David Capie, a research fellow and co-director of the Armed Groups Project at the Center of International Relations in Vancouver, Canada, has been researching Pacific small arms issues for many years. Capie says that, in regard to the issue of trafficking patterns for small arms in the Pacific, "There's a lot of hype about this right now, but in truth, there's very little organized trafficking. There's a lot of exaggerated claims. I'm not going to say there are no weapons being smuggled, but the real danger in places like the Solomon Islands, Vanuatu and Papua New Guinea is from weapons that are already there."

Capie says the protection and security of armories is an issue all through the region. "Most of the weapons used in crime in the region actually started their lives as legal weapons. Either a house is burgled and guns are stolen that way, or a police or military armory loses track of their inventory or the weapons are outright stolen." One of the first questions in a recent four-person killing in Fiji was whether the weapon in question originated from the Fiji Defense Forces arsenal. (Police said it did not.) But guns that went missing during the 2000 coup are still circulating in the country and being used in crimes.

"How armories are administered is a problem all through the Pacific," Capie says. "You have to build a really strong physical structure, but it is only good as the person with the keys." As in, a person who is not corrupt-not willing to sell arms for profit or to supply them free to political sympathizers.

These poorly-guarded, poorly administered armories, says Capie, "are the biggest danger to human security and political stability" in many countries. Aside from what's already happened in the Solomons, he says his biggest worries in this regard are PNG and Vanuatu. "In both these places you have a dangerous combination of weak state institutions, populations with long-standing grievances and large stocks of weapons that are poorly secured."
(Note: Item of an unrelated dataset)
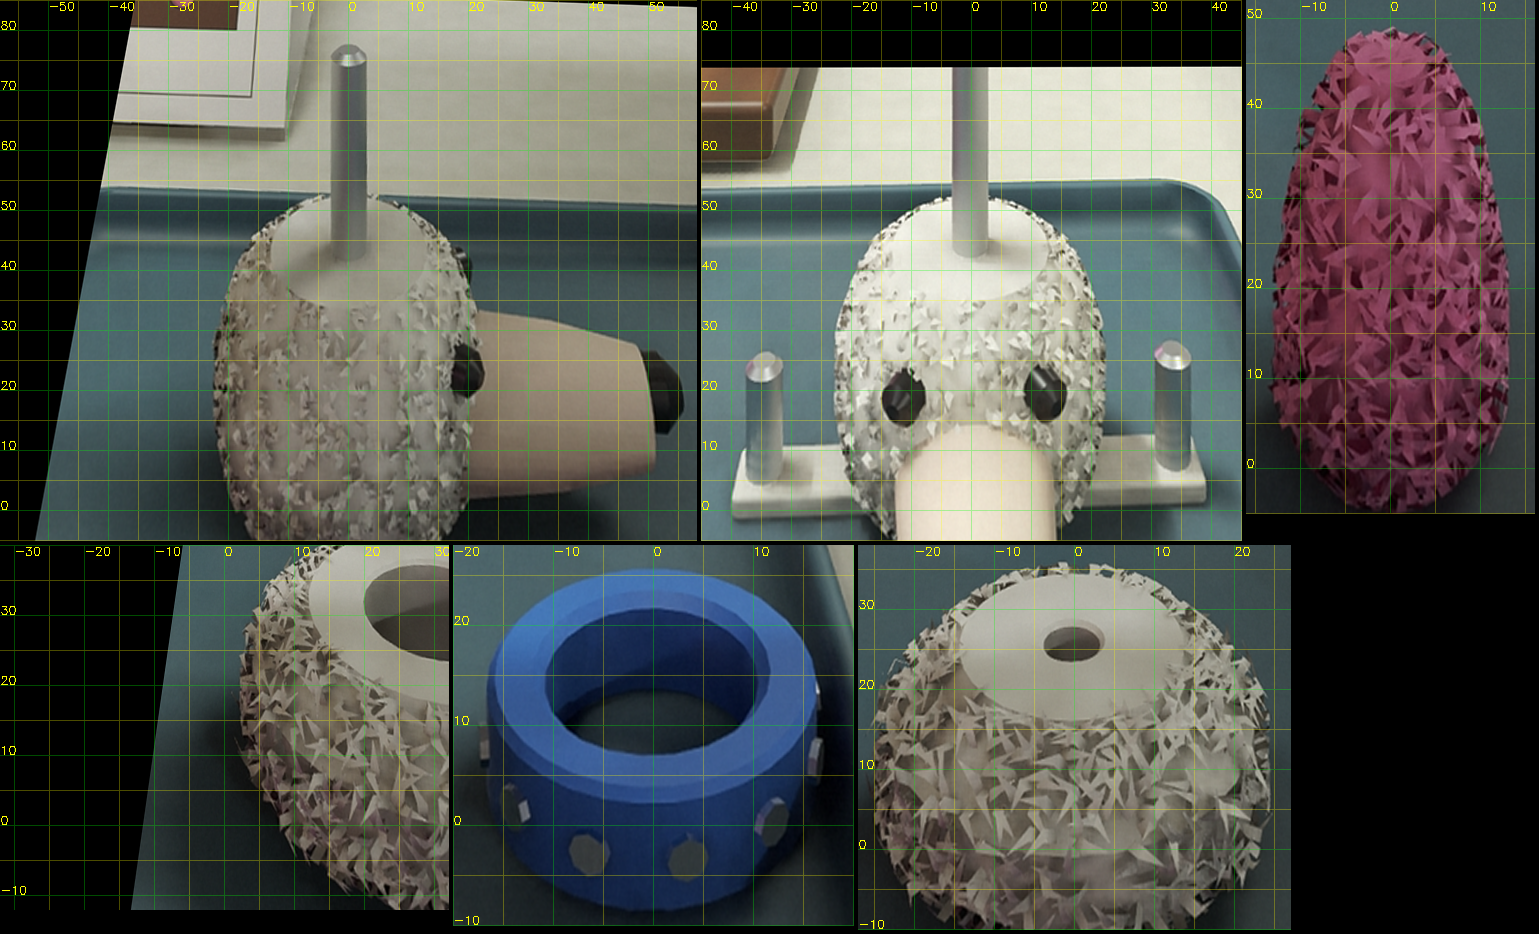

What happened in the Solomons is a textbook example of armories destabilizing a weak state. On June 5, 2000 the police station at Rove was raided. This armory stored virtually the entire stock of the Solomon's government small arms. Although the police forces in the country had been unarmed, these weapons had been accumulated to be used for a mobile "field force," which was to be deployed to handle border incursions from Bougainville and the western provinces. According to Capie, some of the weapons had been legally purchased from Singapore, others in the inventory were gifted by various regional defense cooperation programs.

For the most part, it is the weapons from this armory raid in 2000 that have circulated in a political and financial underground and led to the extortion and compromise of politicians and government officials-and the routine intimidation of civilians on the Weathercoast and in the streets of the Solomon's capital, Honiara. These are the same weapons which started as legal property of the government.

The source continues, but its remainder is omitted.